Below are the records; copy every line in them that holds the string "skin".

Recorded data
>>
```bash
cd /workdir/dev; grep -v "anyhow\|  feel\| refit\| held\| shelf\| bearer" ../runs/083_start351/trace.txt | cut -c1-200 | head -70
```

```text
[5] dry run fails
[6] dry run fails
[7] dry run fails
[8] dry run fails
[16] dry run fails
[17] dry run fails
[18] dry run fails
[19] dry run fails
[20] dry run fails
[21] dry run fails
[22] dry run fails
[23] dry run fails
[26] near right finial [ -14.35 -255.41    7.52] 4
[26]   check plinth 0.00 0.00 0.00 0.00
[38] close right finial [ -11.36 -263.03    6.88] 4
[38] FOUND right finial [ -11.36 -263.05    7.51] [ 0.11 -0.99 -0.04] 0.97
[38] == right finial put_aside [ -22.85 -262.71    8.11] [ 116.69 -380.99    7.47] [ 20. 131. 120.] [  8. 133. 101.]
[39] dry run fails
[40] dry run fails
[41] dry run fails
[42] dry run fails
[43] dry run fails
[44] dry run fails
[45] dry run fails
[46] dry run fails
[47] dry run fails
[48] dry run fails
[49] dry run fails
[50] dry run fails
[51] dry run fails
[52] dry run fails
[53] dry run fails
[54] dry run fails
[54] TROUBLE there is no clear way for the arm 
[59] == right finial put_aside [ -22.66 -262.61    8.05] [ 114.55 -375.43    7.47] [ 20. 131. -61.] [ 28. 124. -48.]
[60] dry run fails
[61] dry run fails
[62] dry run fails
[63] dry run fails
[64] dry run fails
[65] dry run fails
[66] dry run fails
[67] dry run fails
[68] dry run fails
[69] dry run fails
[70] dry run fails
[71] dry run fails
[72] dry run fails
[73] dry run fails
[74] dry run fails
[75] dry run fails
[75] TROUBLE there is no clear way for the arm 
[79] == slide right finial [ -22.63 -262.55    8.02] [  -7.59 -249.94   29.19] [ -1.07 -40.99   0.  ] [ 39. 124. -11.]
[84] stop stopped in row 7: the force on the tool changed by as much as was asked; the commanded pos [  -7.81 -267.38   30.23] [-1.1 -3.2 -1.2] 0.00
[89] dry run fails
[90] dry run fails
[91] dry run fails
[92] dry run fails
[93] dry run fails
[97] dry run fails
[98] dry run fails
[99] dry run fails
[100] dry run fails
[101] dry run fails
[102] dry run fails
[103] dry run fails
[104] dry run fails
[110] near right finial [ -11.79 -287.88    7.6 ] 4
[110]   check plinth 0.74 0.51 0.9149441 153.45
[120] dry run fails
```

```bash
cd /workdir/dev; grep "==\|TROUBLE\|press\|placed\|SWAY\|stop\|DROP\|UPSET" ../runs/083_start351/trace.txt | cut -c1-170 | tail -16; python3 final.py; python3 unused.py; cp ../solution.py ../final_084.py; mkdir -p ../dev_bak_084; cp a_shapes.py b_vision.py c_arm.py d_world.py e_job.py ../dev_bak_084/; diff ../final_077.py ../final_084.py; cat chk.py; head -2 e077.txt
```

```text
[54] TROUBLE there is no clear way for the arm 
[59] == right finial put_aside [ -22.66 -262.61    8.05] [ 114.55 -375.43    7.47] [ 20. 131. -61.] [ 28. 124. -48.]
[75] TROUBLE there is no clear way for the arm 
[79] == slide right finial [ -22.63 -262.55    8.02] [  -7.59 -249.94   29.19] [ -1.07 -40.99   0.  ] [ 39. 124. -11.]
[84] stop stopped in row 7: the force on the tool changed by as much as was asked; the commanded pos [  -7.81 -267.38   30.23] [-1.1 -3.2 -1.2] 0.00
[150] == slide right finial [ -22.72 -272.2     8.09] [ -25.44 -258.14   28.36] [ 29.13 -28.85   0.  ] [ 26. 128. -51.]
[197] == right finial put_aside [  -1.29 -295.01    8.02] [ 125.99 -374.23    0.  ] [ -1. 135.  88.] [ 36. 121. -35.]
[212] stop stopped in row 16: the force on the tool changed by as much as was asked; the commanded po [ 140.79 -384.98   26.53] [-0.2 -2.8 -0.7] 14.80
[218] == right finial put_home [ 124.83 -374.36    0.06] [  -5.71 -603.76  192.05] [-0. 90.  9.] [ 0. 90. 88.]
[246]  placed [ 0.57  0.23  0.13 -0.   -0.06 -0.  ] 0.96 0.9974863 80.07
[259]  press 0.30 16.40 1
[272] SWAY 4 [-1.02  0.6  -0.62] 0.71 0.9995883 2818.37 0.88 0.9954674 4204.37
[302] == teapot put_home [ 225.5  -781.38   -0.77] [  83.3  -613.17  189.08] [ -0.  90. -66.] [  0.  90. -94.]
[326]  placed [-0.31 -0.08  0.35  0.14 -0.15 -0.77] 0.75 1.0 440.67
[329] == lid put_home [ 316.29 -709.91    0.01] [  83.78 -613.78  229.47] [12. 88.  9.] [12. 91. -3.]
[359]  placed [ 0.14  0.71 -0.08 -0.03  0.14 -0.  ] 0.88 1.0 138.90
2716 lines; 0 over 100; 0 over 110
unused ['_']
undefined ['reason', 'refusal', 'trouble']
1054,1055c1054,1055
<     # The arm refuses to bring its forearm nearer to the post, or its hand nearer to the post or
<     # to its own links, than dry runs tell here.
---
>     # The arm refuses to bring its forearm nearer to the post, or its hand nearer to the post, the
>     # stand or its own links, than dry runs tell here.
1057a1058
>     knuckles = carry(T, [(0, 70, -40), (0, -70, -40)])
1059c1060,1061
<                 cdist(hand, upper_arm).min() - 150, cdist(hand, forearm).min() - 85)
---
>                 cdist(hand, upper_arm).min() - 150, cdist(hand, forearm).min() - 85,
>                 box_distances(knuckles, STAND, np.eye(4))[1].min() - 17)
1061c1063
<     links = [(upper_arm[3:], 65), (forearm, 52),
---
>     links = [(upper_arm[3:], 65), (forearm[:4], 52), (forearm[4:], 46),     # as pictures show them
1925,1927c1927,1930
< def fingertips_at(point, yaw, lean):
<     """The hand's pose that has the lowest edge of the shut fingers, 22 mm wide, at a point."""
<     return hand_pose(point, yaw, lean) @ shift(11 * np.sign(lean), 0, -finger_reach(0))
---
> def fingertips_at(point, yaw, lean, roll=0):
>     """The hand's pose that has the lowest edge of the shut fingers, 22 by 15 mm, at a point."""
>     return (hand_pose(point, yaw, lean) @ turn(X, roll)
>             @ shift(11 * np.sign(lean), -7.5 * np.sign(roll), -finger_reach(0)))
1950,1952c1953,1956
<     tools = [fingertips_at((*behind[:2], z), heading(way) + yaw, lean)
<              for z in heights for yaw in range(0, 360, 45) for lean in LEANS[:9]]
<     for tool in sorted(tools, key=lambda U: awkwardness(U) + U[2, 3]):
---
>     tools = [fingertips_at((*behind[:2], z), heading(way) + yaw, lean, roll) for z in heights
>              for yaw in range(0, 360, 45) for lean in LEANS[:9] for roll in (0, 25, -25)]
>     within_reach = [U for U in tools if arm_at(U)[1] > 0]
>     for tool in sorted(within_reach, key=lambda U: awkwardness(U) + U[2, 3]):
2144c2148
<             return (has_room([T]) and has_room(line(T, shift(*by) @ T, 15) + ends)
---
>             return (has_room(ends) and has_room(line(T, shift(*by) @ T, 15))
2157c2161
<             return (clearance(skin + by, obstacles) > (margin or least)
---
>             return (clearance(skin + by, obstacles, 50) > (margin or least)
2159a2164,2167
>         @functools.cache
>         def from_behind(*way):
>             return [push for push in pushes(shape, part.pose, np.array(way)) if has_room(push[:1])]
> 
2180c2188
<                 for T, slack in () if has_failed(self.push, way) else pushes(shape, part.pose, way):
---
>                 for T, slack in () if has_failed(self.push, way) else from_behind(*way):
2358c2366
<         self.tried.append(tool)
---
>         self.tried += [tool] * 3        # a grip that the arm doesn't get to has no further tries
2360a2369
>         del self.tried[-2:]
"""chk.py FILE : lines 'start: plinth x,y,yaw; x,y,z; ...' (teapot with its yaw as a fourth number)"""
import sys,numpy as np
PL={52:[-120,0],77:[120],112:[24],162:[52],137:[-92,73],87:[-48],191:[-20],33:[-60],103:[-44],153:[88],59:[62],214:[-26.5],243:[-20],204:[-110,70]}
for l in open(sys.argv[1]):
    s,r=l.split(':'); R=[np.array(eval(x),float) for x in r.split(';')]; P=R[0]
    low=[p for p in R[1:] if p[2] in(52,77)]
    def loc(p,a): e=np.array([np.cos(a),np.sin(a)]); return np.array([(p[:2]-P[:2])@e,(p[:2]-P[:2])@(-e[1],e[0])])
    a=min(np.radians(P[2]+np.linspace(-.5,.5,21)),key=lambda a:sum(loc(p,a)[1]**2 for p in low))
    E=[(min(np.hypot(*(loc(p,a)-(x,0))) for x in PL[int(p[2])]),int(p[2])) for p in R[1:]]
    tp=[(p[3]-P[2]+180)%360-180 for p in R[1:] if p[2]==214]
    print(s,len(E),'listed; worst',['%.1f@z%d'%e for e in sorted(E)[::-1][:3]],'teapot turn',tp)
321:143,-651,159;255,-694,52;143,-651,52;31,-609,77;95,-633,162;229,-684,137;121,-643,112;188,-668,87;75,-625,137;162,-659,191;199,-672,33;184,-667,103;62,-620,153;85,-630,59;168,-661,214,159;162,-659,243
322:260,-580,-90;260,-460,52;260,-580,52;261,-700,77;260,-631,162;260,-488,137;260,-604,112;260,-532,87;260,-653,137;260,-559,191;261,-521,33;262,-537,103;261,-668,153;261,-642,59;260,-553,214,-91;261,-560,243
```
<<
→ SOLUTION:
<             return (clearance(skin + by, obstacles) > (margin or least)
>             return (clearance(skin + by, obstacles, 50) > (margin or least)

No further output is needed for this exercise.